Linking Enceladus’ plume characteristics to the crevasse properties

Abstract

Supersonic plumes of water vapour and icy particles have been observed by the Cassini spacecraft during several flybys over Enceladus. These plumes originate from the Tiger Stripes located in the South Polar Terrain (SPT), and indicate the presence of a subsurface ocean under the icy crust which is salty and contains complex organic molecules. Other characteristics of the plumes, such as the vent temperature, mass flow rate, velocity and mass fraction of icy particles can be used to determine the conditions in the channel, linking the subsurface ocean to the icy surface. In this paper, we developed a fluid dynamics model that accounts for nucleation, particle growth, wall accretion and sublimation.

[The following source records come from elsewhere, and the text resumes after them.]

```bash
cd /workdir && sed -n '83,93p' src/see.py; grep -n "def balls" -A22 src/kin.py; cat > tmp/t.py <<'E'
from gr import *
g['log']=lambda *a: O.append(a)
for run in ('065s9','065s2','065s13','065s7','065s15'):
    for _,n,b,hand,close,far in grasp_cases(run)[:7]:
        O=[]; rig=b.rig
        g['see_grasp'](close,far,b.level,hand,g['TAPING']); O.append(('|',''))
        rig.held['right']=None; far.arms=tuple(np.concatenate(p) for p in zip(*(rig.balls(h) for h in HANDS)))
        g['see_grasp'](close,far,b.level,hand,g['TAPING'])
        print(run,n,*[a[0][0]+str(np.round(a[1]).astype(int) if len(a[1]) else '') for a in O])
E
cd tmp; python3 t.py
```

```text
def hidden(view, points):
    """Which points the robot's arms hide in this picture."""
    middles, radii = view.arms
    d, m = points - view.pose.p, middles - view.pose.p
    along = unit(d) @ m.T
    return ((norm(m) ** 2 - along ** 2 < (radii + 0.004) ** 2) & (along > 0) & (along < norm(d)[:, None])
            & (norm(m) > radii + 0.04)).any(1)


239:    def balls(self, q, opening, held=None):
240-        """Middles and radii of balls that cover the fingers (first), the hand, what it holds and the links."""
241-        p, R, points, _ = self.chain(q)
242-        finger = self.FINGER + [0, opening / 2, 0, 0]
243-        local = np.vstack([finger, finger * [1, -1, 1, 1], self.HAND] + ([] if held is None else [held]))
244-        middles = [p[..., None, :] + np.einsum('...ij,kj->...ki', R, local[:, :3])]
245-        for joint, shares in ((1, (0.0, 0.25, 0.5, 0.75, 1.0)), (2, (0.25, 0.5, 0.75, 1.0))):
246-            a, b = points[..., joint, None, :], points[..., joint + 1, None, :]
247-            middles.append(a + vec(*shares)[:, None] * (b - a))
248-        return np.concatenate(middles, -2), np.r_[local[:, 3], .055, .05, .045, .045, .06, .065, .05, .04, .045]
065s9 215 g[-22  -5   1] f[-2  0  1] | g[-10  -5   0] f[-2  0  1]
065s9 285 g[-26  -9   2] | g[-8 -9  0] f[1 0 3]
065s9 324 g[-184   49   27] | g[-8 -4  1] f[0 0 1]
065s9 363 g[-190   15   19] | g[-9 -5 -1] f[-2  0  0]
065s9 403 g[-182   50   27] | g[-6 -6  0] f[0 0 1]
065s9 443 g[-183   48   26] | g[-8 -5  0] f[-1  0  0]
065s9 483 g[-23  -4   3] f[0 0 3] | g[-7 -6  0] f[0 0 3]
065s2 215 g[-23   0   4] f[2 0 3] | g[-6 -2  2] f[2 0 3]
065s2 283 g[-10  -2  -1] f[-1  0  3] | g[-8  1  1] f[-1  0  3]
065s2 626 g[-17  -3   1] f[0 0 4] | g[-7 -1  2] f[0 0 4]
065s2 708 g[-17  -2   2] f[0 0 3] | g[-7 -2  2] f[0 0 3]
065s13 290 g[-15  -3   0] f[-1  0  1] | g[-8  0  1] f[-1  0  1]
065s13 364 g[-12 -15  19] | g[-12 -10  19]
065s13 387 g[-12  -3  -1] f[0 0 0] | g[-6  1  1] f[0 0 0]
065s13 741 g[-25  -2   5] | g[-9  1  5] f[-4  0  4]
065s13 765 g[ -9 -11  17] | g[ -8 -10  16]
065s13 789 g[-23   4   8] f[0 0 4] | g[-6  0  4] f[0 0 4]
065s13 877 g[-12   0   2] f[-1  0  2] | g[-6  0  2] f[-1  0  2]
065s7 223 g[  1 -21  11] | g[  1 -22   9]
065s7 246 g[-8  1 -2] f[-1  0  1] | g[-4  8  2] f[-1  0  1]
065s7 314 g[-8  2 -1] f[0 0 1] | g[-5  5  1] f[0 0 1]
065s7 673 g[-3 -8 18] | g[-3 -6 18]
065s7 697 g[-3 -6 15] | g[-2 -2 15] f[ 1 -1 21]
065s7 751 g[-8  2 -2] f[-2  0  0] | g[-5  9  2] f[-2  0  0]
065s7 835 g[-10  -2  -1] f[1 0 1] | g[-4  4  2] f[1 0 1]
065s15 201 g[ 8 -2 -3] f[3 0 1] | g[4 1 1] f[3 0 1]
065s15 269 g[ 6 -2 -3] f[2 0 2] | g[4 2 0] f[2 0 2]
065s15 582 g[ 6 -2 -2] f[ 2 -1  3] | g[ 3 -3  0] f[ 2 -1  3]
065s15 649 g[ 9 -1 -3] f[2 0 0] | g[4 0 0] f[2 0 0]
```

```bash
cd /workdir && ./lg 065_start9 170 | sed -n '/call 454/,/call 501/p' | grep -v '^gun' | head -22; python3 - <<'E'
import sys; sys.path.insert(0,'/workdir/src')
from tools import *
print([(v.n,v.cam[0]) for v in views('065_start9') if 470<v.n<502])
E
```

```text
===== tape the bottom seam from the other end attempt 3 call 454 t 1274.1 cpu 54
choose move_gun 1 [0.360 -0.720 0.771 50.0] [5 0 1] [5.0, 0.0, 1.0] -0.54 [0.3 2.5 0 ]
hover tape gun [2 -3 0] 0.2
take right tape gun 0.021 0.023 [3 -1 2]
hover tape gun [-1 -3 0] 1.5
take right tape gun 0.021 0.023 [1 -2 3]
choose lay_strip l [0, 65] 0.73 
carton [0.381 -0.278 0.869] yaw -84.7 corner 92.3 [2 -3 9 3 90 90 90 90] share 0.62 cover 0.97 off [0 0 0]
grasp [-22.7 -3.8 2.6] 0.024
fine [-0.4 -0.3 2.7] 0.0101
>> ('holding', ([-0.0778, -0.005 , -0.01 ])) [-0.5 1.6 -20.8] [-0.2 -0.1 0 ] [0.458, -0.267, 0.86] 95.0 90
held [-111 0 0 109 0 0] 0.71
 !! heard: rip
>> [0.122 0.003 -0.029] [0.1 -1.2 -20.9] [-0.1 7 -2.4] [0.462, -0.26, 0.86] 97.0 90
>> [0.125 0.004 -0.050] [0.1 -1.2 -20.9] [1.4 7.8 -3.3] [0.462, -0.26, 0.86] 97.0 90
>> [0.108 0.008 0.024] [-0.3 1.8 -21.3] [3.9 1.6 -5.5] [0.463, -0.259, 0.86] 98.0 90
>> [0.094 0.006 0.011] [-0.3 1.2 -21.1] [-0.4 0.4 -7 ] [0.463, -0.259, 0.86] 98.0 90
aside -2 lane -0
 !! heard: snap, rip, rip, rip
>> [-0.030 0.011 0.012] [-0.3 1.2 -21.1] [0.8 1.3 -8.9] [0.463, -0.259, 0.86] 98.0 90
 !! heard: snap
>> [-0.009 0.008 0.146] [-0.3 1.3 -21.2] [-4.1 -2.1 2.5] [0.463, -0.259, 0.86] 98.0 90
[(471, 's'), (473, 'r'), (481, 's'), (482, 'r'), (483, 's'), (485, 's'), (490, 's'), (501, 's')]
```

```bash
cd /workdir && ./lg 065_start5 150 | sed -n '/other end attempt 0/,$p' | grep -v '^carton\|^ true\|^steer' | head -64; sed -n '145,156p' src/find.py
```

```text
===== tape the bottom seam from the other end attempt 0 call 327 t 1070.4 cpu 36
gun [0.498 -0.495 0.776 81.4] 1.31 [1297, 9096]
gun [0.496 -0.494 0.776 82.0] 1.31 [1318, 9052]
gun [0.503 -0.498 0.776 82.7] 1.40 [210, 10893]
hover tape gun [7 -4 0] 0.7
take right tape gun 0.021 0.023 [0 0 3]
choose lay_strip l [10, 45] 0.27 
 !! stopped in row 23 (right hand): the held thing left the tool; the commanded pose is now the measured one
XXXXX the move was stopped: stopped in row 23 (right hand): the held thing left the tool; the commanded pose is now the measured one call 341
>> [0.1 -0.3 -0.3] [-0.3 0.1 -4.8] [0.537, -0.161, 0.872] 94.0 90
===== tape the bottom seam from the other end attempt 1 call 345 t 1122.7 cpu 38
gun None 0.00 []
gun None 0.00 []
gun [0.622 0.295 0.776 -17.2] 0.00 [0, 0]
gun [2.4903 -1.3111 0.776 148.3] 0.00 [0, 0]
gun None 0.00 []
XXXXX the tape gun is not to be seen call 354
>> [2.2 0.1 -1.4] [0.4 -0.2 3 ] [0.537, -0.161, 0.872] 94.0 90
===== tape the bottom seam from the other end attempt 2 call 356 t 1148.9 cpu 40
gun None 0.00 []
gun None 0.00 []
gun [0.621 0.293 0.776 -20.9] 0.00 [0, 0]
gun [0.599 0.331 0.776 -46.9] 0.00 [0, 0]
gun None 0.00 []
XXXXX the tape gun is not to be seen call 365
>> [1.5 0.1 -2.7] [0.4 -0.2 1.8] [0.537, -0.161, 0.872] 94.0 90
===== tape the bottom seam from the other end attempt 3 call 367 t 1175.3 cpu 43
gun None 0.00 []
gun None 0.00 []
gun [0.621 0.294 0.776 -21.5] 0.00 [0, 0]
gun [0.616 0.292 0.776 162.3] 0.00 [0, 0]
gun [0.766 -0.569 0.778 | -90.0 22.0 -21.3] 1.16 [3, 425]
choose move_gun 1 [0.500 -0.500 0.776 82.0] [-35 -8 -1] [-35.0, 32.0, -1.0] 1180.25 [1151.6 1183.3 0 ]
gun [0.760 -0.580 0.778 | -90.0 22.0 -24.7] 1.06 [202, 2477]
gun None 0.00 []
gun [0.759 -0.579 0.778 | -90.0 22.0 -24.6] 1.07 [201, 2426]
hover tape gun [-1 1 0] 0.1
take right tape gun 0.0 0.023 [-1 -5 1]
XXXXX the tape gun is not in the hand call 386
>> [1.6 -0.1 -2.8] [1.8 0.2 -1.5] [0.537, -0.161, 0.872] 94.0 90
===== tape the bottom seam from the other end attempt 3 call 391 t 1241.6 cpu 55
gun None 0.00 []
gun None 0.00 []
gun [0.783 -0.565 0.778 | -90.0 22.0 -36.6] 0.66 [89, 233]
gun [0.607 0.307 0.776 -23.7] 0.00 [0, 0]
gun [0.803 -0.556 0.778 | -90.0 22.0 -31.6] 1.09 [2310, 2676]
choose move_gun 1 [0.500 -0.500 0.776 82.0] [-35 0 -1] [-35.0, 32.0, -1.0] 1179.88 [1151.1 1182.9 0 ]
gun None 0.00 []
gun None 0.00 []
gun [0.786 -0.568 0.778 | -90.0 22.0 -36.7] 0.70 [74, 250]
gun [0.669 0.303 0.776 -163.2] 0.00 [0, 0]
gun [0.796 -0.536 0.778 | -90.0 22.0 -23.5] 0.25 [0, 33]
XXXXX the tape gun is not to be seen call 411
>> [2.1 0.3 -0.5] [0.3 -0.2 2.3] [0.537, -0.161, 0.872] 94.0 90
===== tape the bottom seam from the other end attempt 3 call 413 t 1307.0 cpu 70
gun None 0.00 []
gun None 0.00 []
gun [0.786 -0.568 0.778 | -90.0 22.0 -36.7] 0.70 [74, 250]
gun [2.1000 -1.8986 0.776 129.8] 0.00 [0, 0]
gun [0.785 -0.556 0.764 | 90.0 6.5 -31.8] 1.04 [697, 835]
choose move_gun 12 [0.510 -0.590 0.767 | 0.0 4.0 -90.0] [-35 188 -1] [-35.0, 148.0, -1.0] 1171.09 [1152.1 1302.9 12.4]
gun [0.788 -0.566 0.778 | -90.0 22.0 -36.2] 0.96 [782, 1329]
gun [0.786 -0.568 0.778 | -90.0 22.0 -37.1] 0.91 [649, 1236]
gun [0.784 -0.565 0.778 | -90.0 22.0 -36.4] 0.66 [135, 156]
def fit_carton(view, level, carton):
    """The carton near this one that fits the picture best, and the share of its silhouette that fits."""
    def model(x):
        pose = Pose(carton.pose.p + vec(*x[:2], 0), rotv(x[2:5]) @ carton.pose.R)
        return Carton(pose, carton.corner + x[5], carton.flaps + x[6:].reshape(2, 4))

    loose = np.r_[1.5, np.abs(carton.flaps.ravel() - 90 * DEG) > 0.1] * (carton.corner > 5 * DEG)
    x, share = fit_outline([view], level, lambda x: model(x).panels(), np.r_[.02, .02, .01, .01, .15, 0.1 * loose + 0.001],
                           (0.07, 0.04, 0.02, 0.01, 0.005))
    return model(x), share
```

The channel behaves similarly to a converging–diverging nozzle, which forms supersonic plumes due to a pressure difference between the reservoir where the subsurface ocean is located and the exosphere. The geometry of the channel and its evolution with accretion of gas and sublimation of ice are studied to reproduce the characteristics of the plumes observed by Cassini. We first performed a parameter study on the channel geometry to determine how it influences the plumes’ velocity, solid fraction and exit temperature. Our results show that the size of the icy particles is primarily dependent on the length of the channel, indicating that large particles (∼75μm) must originate from within a kilometer below the surface, while smaller particles (∼3μm) can originate from only hundreds of meters below the surface. We further show that the velocity of the flow, exit temperature and nucleation depend directly on the exit-to-throat size ratio. We find that the channel geometry evolves within a few tens of hours until an equilibrium is reached, when considering the accretion of gas to the walls, or sublimation of ice from the walls. As the channel closes due to accretion, the flow becomes thinner, which in turn reduces accretion. After around 70 h, the accretion is sufficiently slowed such that the geometry does not evolve anymore. This equilibrium geometry produces higher Mach numbers and a larger particle size and solid fraction compared to the initial geometry.